Algumas mulheres também relatam sensação de irritação leve ou ardor ao urinar, embora a dor intensa seja mais comum em outras patologias. O diagnóstico precoce, baseado nesses sinais, permite uma intervenção mais rápida, evitando que a condição se cronifique ou se associe a complicações, como aumento do risco de contrair outras infecções sexualmente transmissíveis. Identificar os sintomas é, portanto, fundamental para um tratamento adequado.

Como prevenir e reduzir o risco de recorrência

Prevenir a vaginose começa pela manutenção de hábitos que respeitem o equilíbrio íntimo natural, combatendo diretamente as causas conhecidas.
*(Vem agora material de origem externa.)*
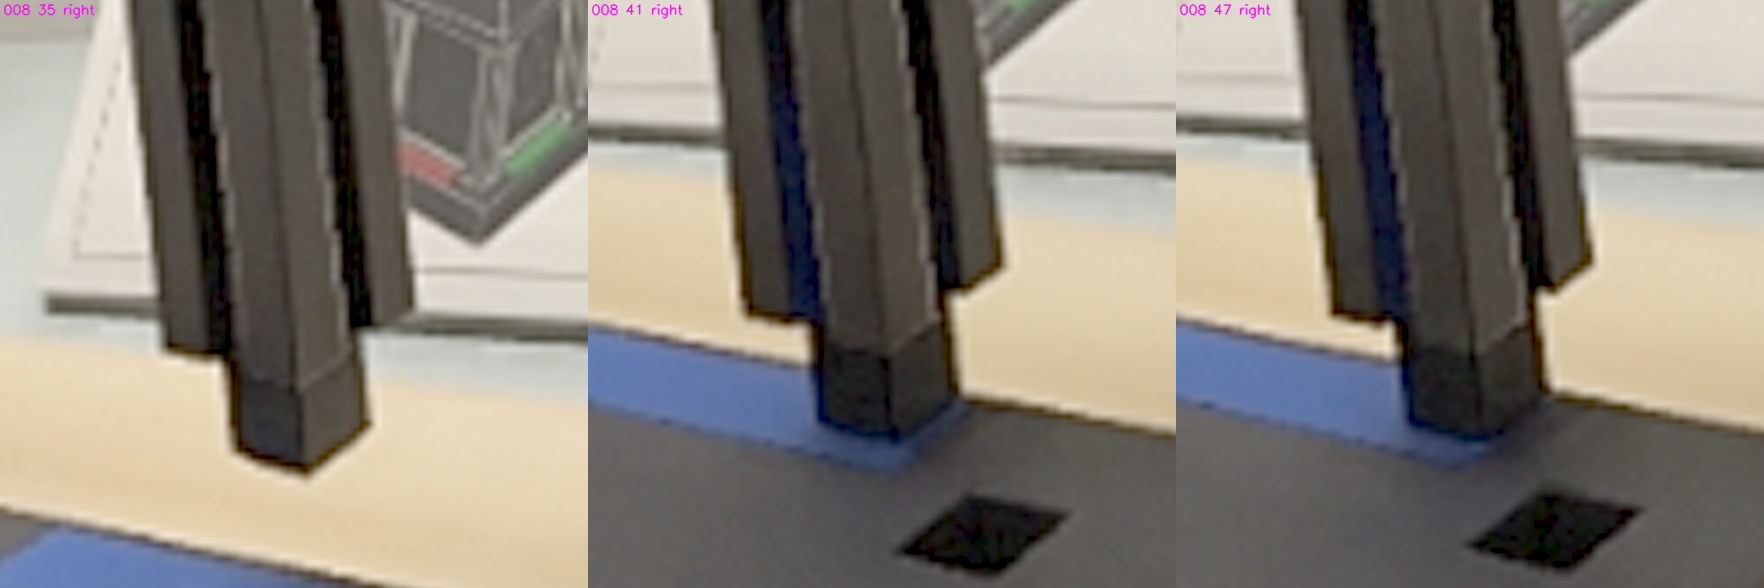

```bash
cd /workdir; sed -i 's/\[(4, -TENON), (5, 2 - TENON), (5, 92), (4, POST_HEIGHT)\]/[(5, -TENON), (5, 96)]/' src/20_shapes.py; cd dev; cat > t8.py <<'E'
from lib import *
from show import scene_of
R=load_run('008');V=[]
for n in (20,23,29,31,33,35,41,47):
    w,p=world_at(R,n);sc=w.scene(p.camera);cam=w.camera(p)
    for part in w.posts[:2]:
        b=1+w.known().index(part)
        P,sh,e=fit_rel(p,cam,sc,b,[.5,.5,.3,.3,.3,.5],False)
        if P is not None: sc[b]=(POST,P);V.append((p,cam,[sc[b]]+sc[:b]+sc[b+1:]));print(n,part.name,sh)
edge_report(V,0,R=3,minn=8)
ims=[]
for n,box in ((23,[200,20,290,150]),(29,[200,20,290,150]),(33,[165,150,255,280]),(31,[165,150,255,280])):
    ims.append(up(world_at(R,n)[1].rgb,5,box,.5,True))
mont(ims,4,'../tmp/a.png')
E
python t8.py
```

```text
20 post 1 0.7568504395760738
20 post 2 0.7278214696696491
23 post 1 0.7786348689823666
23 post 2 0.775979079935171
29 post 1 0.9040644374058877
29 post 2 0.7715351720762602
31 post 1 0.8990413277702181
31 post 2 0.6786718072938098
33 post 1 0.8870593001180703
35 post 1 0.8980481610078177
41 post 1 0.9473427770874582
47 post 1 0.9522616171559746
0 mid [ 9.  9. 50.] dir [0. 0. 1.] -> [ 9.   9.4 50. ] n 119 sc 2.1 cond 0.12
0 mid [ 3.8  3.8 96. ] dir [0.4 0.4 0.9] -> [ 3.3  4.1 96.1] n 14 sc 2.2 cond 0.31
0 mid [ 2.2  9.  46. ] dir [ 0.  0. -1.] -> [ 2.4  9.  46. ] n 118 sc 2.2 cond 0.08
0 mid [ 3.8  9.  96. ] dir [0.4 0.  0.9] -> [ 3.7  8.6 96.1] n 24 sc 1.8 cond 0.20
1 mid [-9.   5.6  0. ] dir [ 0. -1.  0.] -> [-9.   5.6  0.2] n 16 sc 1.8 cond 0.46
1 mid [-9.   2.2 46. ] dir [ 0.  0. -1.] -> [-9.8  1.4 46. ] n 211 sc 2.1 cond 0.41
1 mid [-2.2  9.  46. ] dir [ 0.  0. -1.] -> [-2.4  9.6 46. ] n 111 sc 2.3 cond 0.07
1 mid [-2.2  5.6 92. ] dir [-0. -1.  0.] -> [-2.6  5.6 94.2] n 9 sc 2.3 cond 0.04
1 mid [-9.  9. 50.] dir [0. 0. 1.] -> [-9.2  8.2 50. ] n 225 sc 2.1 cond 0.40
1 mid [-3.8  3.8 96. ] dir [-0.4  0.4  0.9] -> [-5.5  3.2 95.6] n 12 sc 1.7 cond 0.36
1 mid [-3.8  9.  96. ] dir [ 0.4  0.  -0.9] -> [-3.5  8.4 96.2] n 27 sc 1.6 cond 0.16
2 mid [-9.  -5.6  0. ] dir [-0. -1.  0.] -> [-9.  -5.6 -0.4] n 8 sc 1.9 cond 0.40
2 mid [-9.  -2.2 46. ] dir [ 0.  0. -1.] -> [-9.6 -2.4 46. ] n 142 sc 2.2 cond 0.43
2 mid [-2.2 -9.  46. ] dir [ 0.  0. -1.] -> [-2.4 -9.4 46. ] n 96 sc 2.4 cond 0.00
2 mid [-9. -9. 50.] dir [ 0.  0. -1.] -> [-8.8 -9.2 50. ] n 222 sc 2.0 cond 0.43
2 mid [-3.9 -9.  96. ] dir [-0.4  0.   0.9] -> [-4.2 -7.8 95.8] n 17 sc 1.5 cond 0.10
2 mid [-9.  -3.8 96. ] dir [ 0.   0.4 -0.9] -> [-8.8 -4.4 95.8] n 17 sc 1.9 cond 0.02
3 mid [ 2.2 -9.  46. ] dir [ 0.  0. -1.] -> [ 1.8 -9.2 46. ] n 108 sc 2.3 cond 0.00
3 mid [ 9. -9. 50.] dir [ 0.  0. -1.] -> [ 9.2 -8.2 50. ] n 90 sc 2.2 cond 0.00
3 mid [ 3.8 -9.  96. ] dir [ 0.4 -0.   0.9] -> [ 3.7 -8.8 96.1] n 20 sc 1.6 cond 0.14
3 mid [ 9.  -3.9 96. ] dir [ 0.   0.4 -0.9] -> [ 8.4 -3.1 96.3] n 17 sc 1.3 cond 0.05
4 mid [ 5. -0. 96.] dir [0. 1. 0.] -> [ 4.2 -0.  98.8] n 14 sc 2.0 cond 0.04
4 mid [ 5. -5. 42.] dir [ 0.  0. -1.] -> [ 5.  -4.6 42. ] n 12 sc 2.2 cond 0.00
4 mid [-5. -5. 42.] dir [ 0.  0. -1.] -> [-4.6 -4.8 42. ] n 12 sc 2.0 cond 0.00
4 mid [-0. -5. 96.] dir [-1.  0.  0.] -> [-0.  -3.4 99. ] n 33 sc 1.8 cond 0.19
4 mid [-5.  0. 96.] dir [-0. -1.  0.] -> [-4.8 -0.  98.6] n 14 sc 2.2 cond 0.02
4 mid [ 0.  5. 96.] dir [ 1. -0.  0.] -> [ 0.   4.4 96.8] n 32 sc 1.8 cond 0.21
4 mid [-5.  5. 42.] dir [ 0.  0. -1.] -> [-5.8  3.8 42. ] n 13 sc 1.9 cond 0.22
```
Uma das estratégias mais eficazes é optar por uma higiene simples: lavar apenas a parte externa com água ou um sabão neutro, evitando produtos que eliminem a flora benéfica. Escolher roupas íntimas de algodão e soltas, além de secar bem a região após banho ou exercícios, ajuda a manter um ambiente menos úmido, inibindo a proliferação bacteriana.

Vaginose bacteriana: o que é, sintomas e tratamentos
Vaginose bacteriana: o que é, sintomas e tratamentos

É igualmente importante reforçar o uso de preservativos durante a relação sexual, não apenas para prevenir doenças, mas também para reduzir a introdução de bactérias alheias. Uma alimentação equilibrada e o consumo de probióticos, como iogurtes naturais, podem fortalecer a microbiota intestinal e vaginal, oferecendo uma proteção extra. Ao adotar essas práticas, a mulher age diretamente sobre as causas da vaginose, criando uma barreira preventiva duradoura.

Em resumo, o que causa vaginose é um conjunto de fatores que levam ao rompimento do equilíbrio bacteriano vaginal, desde práticas de higiene inadequadas até alterações hormonais e comportamentais. Ao compreender essas causas, a mulher torna-se protagonista da sua saúde, sabendo que a prevenção e o tratamento adequado são possíveis quando se age com conhecimento. Consultar um profissional de saúde para um diagnóstico correto e orientações personalizadas continua sendo a melhor forma de lidar com essa condição de forma segura e eficaz.